To be an effective breeder, you should have a basic understanding of the science of genetics. Everything about your prospective puppies' health, soundness, looks, and temperament will be determined by the genes passed on by their parents, and by their parents before them. Therefore, the selection of a mating pair should not be made solely on the basis of the dog's or bitch's looks (or temperament or soundness, etc.), but should be based on an understanding of how the animal's genes contributed to its looks and of how those genes are passed on and expressed. That is why it is essential to study the pedigrees of your mating pair. The more knowledge you have as you make your selection, the more likely you are to produce a litter with the qualities you desire.

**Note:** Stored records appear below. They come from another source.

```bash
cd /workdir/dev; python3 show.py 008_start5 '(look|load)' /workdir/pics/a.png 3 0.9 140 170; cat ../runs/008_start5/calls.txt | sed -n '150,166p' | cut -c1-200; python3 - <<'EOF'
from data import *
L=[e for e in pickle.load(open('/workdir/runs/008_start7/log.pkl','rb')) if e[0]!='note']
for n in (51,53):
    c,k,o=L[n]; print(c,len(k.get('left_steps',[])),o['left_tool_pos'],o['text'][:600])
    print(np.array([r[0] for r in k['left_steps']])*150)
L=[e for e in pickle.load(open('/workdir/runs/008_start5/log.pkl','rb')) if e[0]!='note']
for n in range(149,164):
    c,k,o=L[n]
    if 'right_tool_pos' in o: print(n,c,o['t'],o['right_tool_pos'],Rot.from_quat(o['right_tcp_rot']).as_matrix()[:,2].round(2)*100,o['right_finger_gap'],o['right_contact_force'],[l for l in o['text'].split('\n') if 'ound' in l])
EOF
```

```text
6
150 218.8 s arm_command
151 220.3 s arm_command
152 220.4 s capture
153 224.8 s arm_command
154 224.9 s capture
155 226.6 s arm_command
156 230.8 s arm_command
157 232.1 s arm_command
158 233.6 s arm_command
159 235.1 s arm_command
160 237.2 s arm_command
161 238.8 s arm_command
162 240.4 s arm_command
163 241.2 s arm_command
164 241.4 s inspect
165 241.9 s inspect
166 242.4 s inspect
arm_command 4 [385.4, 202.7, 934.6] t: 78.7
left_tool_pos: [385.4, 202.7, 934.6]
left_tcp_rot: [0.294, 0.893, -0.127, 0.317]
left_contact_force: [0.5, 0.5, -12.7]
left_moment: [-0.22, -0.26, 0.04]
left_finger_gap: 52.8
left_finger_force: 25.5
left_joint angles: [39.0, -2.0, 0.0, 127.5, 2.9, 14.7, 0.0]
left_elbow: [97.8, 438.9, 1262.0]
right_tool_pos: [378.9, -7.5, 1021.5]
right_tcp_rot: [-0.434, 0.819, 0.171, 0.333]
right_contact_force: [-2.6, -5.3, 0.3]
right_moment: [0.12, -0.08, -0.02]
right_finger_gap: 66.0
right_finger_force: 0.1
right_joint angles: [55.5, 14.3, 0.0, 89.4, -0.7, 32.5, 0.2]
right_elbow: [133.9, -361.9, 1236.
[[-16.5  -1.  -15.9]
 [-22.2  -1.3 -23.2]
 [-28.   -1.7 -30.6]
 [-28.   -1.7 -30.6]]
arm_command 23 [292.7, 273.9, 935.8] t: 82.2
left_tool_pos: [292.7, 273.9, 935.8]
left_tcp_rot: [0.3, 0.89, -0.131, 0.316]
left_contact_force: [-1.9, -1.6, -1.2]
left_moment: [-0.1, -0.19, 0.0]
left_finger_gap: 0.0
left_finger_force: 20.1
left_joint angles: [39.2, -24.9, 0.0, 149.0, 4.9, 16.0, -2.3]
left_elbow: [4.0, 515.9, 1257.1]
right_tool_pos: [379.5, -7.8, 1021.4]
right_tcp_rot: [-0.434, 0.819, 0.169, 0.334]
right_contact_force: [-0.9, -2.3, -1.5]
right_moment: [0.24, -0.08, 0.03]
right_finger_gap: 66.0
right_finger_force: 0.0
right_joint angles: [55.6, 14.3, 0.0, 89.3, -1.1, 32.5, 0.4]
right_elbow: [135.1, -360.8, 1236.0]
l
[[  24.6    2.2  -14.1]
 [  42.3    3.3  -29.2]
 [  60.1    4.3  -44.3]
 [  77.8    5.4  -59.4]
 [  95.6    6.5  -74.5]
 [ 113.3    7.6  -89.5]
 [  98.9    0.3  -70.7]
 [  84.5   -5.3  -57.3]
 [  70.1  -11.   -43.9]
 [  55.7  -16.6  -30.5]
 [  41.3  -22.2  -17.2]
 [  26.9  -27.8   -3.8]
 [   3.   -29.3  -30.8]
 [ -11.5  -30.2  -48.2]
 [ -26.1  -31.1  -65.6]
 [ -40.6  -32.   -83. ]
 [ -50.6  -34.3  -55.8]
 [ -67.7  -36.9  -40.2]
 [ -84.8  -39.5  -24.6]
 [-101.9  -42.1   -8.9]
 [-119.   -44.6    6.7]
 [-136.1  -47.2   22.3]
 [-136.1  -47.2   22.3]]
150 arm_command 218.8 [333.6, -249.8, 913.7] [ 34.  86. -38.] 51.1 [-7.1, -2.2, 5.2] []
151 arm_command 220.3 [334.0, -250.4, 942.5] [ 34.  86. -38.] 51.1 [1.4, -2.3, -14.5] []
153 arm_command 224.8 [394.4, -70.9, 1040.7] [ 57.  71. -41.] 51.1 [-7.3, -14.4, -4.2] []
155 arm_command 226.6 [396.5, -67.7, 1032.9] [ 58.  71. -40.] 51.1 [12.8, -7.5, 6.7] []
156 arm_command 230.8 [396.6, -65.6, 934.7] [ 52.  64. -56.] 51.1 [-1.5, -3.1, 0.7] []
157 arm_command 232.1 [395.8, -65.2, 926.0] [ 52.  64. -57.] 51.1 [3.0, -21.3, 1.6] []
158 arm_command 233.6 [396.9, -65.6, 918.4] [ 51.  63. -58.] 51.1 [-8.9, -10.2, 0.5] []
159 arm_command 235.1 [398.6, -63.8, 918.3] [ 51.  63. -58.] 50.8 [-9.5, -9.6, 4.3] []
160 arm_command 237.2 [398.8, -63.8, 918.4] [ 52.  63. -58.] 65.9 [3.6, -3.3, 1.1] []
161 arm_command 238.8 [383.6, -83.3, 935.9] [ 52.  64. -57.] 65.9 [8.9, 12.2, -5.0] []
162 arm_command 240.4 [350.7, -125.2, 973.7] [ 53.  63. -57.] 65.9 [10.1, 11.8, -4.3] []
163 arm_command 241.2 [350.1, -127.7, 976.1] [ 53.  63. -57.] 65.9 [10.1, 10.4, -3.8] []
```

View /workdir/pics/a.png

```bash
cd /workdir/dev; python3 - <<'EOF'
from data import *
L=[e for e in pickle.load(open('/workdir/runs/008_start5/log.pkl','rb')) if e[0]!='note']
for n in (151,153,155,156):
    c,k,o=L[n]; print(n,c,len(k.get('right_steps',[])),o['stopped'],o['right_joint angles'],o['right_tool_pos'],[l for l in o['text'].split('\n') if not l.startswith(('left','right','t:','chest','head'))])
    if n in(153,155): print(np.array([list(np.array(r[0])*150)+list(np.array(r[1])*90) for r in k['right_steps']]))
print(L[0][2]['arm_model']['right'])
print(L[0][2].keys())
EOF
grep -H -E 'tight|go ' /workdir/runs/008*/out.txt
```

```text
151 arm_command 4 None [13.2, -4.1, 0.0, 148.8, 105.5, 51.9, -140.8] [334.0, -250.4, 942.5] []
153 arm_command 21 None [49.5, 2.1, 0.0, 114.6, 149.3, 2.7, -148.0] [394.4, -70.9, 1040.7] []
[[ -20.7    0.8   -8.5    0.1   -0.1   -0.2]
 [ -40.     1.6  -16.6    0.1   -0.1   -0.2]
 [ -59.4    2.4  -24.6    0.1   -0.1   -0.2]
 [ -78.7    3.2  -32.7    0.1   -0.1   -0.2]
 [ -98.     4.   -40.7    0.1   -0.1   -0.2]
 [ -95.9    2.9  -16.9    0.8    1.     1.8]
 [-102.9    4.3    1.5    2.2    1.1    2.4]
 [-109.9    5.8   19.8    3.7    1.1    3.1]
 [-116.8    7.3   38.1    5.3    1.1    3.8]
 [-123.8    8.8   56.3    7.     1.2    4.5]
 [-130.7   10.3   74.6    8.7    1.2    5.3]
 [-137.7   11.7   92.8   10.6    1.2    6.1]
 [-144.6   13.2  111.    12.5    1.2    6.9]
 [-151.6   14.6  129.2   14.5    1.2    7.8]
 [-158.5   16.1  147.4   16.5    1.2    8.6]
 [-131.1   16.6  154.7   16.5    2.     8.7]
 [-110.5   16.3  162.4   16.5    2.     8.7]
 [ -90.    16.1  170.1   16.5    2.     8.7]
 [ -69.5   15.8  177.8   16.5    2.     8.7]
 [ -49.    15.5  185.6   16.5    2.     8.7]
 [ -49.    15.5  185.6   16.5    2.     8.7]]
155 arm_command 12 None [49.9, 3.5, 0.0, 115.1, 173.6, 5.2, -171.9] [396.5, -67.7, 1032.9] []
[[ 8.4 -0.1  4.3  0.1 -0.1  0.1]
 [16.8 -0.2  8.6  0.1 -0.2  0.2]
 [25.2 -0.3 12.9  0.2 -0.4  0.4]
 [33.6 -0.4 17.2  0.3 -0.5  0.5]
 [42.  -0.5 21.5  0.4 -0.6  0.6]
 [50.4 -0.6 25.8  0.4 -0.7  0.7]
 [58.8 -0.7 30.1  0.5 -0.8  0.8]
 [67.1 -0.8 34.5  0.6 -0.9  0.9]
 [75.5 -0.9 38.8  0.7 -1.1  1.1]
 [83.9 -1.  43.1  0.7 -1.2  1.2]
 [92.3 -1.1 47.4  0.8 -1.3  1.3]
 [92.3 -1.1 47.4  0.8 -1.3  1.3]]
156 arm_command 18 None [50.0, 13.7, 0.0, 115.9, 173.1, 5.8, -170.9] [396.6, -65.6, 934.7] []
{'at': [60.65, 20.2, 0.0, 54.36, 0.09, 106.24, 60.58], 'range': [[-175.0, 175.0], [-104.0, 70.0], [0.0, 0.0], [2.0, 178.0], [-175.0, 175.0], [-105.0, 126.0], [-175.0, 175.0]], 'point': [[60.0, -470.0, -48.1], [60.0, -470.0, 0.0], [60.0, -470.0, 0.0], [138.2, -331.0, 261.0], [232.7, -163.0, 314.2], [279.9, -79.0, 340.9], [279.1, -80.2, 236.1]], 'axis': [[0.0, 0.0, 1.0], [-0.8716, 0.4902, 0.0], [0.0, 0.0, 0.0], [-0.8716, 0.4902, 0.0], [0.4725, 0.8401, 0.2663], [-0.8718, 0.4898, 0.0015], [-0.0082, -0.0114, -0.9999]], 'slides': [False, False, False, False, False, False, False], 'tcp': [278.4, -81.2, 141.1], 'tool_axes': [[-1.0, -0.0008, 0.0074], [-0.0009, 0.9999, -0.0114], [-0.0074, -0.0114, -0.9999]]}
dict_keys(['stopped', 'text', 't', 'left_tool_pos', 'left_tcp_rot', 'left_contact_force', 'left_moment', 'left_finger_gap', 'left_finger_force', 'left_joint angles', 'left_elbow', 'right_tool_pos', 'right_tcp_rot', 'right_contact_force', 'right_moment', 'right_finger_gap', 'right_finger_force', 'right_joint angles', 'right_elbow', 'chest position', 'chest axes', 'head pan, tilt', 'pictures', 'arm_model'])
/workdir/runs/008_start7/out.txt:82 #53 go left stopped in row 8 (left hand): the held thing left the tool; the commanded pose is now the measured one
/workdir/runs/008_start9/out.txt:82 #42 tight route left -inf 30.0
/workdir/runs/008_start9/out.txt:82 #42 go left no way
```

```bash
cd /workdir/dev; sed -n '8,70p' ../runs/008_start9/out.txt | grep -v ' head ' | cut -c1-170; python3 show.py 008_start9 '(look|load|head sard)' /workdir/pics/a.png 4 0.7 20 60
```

You should also be well-versed in the genetic problems that affect your breed. Genetic defects can occur in any breed and can affect any system in the body. Some genetic diseases may occur in many breeds; others occur in only one or a few breeds. The following is a brief explanation of how genetic defects may be inherited and expressed.
Diseases that follow a dominant pattern of inheritance need only one abnormal gene. That is, if only one parent is affected, the condition will show up in each successive generation. Some individuals may be only mildly affected with the condition, making it difficult to detect. In such cases, the condition can mistakenly be thought to skip generations.
Diseases that follow a recessive pattern of inheritance occur in homozygous individuals, meaning dogs with two abnormal genes. Dogs with one mutant and one normal gene are heterozygous, and they are carriers of the condition. They appear normal but can pass the abnormal gene to their offspring. Recessive mutant genes can be passed through many generations before emerging in the offspring of two dogs that carry the same genetic mutation.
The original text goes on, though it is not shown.